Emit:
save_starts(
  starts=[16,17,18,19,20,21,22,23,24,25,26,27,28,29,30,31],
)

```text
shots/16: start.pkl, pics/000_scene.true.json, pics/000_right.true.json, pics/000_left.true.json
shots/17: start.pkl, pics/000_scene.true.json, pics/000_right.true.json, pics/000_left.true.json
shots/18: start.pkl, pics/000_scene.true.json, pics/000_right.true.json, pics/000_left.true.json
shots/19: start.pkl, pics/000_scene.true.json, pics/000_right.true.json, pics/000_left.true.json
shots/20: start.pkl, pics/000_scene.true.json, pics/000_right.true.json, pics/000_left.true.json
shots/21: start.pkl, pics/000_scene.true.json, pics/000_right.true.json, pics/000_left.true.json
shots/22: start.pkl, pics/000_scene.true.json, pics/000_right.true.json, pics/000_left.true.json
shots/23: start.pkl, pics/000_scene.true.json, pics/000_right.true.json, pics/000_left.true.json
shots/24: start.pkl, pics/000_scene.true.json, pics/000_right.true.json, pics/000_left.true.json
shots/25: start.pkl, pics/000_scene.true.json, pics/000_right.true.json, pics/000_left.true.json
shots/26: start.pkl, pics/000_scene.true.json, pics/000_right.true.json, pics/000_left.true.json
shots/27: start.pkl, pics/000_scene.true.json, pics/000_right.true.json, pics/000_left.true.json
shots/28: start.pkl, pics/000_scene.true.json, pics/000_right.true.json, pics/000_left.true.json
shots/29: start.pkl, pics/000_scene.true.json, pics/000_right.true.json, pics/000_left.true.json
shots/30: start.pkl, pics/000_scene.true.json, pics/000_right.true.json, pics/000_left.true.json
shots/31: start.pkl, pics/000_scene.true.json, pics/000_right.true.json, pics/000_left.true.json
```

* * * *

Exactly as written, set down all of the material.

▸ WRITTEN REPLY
Emit:
save_starts(
  starts=[16,17,18,19,20,21,22,23,24,25,26,27,28,29,30,31],
)

```text
shots/16: start.pkl, pics/000_scene.true.json, pics/000_right.true.json, pics/000_left.true.json
shots/17: start.pkl, pics/000_scene.true.json, pics/000_right.true.json, pics/000_left.true.json
shots/18: start.pkl, pics/000_scene.true.json, pics/000_right.true.json, pics/000_left.true.json
shots/19: start.pkl, pics/000_scene.true.json, pics/000_right.true.json, pics/000_left.true.json
shots/20: start.pkl, pics/000_scene.true.json, pics/000_right.true.json, pics/000_left.true.json
shots/21: start.pkl, pics/000_scene.true.json, pics/000_right.true.json, pics/000_left.true.json
shots/22: start.pkl, pics/000_scene.true.json, pics/000_right.true.json, pics/000_left.true.json
shots/23: start.pkl, pics/000_scene.true.json, pics/000_right.true.json, pics/000_left.true.json
shots/24: start.pkl, pics/000_scene.true.json, pics/000_right.true.json, pics/000_left.true.json
shots/25: start.pkl, pics/000_scene.true.json, pics/000_right.true.json, pics/000_left.true.json
shots/26: start.pkl, pics/000_scene.true.json, pics/000_right.true.json, pics/000_left.true.json
shots/27: start.pkl, pics/000_scene.true.json, pics/000_right.true.json, pics/000_left.true.json
shots/28: start.pkl, pics/000_scene.true.json, pics/000_right.true.json, pics/000_left.true.json
shots/29: start.pkl, pics/000_scene.true.json, pics/000_right.true.json, pics/000_left.true.json
shots/30: start.pkl, pics/000_scene.true.json, pics/000_right.true.json, pics/000_left.true.json
shots/31: start.pkl, pics/000_scene.true.json, pics/000_right.true.json, pics/000_left.true.json
```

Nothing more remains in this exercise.